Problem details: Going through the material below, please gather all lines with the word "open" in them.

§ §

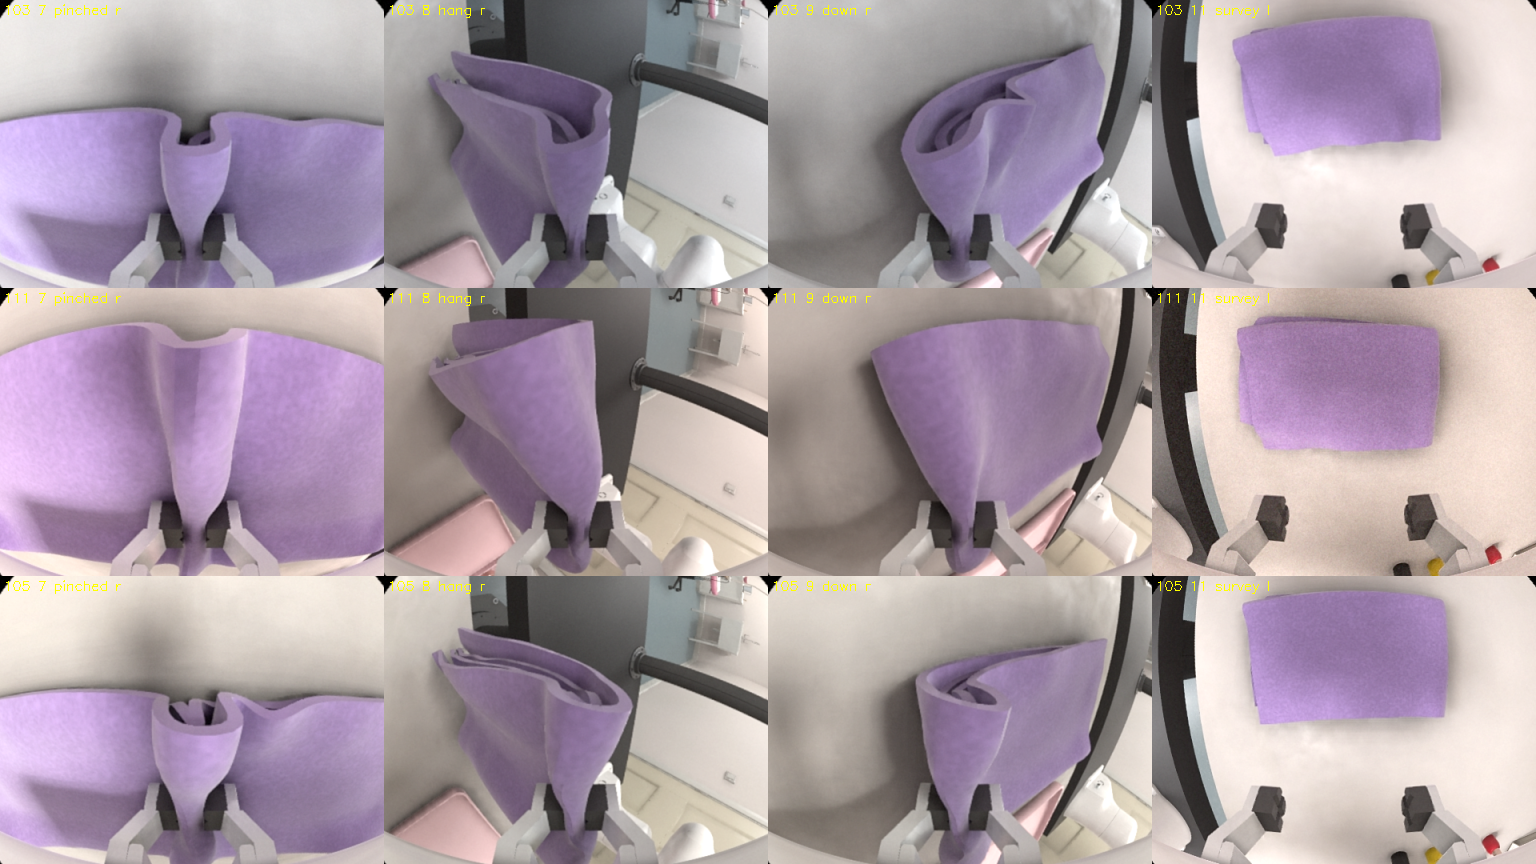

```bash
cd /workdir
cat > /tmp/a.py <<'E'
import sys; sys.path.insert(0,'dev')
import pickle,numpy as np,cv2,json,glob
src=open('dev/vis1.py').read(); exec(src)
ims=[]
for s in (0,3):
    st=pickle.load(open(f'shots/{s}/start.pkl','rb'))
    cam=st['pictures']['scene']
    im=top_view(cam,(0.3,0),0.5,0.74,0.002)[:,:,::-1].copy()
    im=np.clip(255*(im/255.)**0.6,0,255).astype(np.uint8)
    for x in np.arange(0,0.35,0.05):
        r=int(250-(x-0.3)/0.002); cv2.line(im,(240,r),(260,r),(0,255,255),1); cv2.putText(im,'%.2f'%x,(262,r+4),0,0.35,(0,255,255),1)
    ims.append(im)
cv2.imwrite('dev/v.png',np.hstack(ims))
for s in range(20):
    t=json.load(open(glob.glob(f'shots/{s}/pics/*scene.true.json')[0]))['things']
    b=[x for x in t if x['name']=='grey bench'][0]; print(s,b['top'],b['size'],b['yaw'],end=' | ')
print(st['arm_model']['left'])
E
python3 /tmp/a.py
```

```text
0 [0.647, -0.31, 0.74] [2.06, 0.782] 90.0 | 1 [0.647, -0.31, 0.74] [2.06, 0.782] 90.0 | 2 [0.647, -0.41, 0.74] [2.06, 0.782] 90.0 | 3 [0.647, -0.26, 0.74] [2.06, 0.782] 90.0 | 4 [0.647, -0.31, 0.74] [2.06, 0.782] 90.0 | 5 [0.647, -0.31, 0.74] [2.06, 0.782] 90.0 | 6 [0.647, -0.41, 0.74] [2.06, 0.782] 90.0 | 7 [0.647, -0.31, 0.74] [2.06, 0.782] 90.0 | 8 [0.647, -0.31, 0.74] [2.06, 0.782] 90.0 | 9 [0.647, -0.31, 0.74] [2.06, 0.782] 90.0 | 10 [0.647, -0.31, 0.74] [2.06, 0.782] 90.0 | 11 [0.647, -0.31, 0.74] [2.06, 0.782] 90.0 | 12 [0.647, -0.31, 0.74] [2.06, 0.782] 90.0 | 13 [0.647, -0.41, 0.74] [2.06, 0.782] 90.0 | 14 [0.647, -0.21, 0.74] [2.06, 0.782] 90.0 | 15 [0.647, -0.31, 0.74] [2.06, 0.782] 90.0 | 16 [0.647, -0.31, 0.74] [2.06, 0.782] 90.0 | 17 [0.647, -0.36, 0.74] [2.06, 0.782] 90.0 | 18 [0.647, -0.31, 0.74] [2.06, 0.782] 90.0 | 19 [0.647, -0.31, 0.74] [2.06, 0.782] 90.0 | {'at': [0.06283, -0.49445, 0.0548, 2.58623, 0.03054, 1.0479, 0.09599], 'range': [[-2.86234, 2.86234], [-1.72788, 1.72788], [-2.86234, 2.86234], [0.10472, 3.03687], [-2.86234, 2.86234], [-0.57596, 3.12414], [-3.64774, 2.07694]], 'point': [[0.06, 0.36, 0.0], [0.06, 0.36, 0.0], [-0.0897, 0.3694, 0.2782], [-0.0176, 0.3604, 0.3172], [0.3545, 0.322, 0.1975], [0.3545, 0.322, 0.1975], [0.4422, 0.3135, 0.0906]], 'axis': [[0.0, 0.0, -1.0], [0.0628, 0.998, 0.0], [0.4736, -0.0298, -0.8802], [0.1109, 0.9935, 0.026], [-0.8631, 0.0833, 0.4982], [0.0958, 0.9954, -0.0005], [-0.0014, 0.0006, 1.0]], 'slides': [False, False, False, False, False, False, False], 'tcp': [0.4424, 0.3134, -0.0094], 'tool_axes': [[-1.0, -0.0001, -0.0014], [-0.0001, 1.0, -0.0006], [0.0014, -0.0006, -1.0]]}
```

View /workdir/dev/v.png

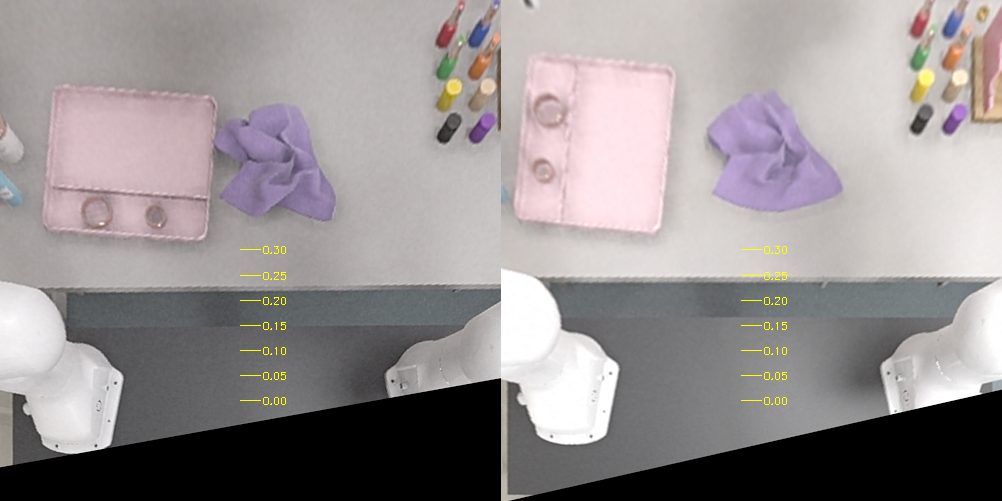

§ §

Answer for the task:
src=open('dev/vis1.py').read(); exec(src)
    st=pickle.load(open(f'shots/{s}/start.pkl','rb'))
    t=json.load(open(glob.glob(f'shots/{s}/pics/*scene.true.json')[0]))['things']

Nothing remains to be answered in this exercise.